5/02 2017

It’s life Jim….but not as we know it!

I have been reflecting on the concept life and how we value it. Sometimes it seems like the most important thing we posses and hold onto with every finger nail and fibre of our existence. Other times not so much! Is it the number of days my heart beats, the number of breaths I take that’s important or is it something more profound and deeper than that? Is life really worth living if I’m sick, old or have a physical or other disability. Who gets to decide? What is quality of life anyway? The title of this post comes from Dr McCoy of Star Trek fame, I think it frames the question pretty well.

Is my life the most important thing to me, or would I give it up if I could for someone else;-to help them live longer or in less pain? Is it easier to be the one leaving or the one staying-when it comes to end of life situations?

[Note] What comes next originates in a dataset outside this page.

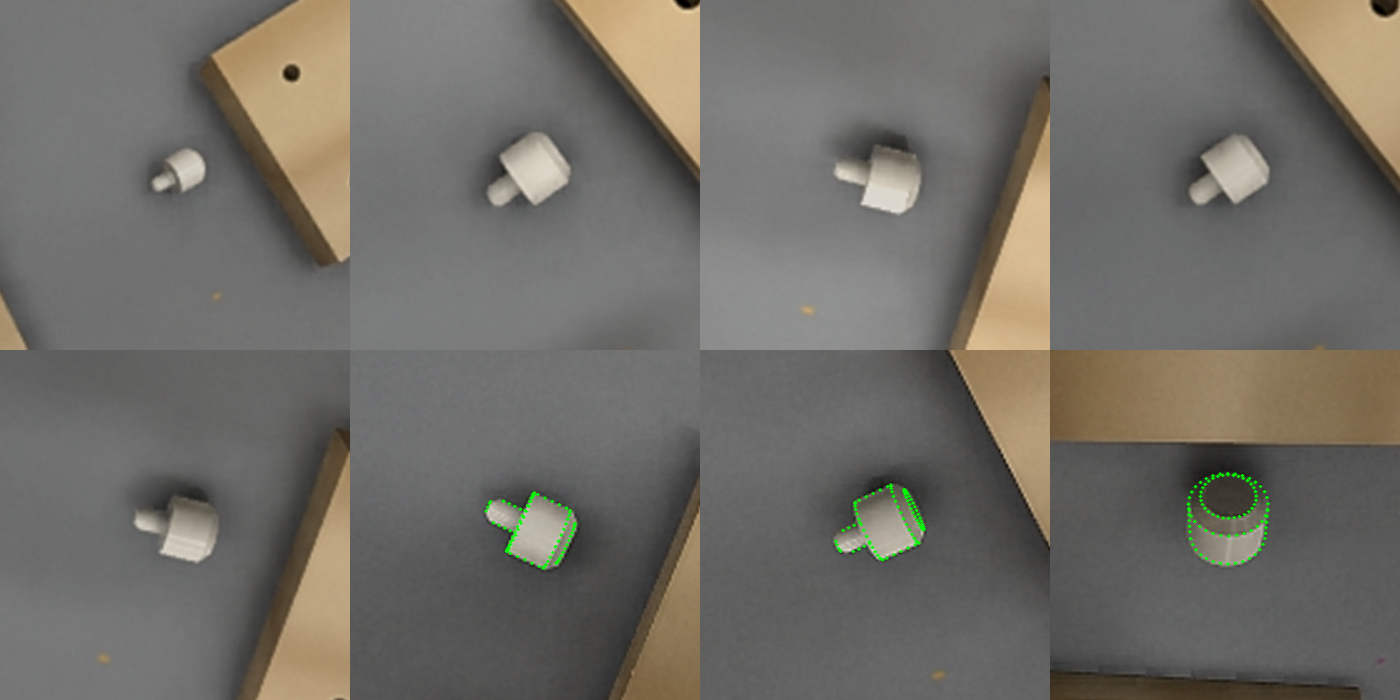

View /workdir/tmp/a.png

Murder is one of the most serious crimes we can commit, suicide is no longer a criminal act, (not sure it ever should have been-more of a desperate cry for help) and termination of pregnancy in the main has no legal implications, because at least in Canada until the child is born it has no legal standing. Mass shootings continue to happen in schools and public places. Most recently while I was sitting in an airport watching TV, in Ft Lauderdale Airport, Florida. Why is it that so often the shooter will kill themselves, but not before they have ended the lives of many innocent bystanders? We have regimes ending the lives of those who don’t share the same political views, or religion,-or even a different interpretation of the same religion and interestingly that’s not isolated to any single religion historically. How is the end of someone’s life different depending on what your camera angle is, or the lens through which you view it?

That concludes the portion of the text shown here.